There is another class of cases, in which the question relates, not to the locality in which the trade is to be carried on, but to the persons for whom and in what manner it is to be conducted. Thus, in Gale v. Reed, 8 East, 80, on a dissolution of partnership between A., B., and C. C. covenanted to employ A. and B. exclusively to make cordage for his friends, but A. and B. were not to be obliged to work for any other than such as they chose to trust; and this covenant was held to be valid, for C. was still at liberty to work for any of his friends whom A. and B. declined to trust, so that the restraint on C. was only coextensive with the benefit to A. and B., and could therefore be of no prejudice to the public trade.

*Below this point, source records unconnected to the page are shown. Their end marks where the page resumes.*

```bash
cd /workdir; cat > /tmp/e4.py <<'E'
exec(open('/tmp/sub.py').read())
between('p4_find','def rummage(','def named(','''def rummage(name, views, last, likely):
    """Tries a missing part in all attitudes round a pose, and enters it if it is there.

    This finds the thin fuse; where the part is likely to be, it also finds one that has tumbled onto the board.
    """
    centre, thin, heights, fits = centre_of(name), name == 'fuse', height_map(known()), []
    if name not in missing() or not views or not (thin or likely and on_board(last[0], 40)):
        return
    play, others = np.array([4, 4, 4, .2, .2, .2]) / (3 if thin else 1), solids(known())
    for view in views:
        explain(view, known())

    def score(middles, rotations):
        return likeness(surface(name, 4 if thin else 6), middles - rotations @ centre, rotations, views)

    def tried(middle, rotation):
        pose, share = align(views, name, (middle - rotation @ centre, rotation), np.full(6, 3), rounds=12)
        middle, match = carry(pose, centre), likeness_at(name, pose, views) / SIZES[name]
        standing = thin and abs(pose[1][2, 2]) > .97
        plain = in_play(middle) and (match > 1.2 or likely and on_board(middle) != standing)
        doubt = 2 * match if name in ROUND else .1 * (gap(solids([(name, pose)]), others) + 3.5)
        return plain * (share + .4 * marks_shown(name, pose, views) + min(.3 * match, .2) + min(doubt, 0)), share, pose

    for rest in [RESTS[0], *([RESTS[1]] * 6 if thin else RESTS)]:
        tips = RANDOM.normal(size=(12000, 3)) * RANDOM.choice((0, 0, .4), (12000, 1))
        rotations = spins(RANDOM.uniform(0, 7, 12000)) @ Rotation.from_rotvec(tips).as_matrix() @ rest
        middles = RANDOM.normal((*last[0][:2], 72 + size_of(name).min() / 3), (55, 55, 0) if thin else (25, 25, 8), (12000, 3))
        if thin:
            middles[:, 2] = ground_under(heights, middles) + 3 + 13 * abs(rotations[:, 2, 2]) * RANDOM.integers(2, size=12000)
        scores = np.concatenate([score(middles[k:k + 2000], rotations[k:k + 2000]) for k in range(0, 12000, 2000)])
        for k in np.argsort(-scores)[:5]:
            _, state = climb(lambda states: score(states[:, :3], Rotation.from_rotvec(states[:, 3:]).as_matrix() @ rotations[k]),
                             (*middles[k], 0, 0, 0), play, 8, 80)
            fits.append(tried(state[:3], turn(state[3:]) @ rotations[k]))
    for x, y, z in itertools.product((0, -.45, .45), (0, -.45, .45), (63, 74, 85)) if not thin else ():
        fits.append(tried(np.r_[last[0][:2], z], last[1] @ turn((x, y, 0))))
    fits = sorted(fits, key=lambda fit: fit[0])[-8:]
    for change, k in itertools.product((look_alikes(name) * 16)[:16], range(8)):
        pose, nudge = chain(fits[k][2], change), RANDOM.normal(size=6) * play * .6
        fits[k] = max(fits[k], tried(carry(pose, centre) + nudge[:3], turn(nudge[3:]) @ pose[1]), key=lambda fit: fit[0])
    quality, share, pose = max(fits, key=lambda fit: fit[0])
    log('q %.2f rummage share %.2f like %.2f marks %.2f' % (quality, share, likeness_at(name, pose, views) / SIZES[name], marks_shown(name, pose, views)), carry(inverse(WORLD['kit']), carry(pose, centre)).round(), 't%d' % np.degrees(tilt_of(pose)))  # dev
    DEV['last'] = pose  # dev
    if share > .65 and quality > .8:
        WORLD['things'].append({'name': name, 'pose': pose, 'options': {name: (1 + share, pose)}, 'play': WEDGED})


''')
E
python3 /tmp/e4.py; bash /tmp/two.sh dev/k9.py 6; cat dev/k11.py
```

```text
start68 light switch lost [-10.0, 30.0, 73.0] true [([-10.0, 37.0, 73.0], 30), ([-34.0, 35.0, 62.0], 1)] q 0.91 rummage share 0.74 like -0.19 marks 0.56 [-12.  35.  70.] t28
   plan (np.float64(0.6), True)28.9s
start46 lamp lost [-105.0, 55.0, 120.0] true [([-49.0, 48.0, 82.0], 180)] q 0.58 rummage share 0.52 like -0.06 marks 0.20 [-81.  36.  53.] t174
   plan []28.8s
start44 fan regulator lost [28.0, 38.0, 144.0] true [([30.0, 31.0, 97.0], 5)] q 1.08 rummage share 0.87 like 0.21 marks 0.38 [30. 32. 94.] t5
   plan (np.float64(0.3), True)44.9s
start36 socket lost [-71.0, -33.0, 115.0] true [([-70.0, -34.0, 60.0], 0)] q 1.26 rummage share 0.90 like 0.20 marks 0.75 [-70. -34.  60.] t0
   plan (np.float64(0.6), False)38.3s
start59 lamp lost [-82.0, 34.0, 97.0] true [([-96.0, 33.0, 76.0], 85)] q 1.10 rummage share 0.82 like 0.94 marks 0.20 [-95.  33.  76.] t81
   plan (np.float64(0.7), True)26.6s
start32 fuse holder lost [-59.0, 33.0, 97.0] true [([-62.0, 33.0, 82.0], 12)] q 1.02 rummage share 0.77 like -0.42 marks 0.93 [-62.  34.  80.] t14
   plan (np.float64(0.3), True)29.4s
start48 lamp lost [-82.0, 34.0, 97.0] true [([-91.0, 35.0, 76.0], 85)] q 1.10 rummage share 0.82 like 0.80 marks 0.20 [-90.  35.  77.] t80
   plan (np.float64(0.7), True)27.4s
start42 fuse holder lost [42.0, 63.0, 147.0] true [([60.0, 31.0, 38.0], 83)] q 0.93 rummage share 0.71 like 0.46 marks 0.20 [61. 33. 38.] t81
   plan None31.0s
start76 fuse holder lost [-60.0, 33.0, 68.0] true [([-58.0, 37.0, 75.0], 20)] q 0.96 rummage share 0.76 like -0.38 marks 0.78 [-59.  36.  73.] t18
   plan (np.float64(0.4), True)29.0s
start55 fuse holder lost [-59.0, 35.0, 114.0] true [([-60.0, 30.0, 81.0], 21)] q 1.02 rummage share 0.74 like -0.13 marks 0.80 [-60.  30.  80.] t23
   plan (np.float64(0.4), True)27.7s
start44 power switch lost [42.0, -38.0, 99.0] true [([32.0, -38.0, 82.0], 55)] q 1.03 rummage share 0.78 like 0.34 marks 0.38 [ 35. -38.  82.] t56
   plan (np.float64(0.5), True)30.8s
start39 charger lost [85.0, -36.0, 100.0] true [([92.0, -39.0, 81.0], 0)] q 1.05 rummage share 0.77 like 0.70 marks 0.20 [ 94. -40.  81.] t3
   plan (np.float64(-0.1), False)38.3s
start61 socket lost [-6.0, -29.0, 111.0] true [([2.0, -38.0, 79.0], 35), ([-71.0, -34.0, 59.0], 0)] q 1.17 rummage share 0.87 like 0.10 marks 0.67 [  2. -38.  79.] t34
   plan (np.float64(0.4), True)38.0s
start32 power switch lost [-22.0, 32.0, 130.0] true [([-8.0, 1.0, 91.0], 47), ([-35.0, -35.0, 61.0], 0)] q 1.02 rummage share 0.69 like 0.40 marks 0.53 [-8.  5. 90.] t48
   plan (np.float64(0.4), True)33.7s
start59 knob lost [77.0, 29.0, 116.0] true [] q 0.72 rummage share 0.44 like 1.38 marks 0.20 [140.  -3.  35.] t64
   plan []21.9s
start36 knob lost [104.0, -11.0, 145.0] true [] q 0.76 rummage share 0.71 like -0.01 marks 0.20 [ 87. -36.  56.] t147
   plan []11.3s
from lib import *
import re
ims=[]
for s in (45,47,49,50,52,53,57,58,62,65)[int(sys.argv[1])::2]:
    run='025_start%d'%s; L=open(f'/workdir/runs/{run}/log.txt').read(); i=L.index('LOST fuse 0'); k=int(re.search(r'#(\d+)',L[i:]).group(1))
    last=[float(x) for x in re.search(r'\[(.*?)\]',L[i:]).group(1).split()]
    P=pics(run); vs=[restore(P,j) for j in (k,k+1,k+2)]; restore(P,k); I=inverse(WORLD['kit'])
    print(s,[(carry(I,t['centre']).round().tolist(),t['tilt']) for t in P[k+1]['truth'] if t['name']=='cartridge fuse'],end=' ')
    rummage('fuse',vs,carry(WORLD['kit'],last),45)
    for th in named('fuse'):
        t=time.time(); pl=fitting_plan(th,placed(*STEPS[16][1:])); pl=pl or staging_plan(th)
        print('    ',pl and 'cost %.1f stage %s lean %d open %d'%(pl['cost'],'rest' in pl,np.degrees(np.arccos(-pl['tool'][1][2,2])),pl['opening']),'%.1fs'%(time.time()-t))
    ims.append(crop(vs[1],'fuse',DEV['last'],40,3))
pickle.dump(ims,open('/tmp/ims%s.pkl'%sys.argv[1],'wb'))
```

But an agreement by A. not to work for any other person than B., without the consent in writing of B., to be obtained on every occasion, with the exception of persons residing in London or within six miles thereof, is unreasonable; unless B. at the same time bound himself to furnish A. with an adequate quantity of work. (Young v. Timmins,

1 Cro. & Jer. 331). But a covenant by A. not to exercise the trade of a carrier in his own right, and to serve during his life as assistant to B. in that trade, B. covenanting to pay him a weekly sum, is valid. (Wallis v. Day, 2 Mee. & Wels. 273). The restriction may be indefinite in point of time. (Hitchcock v. Coker, 1 Nev. & Per. 796; and see 2 Nev. & Per. 568).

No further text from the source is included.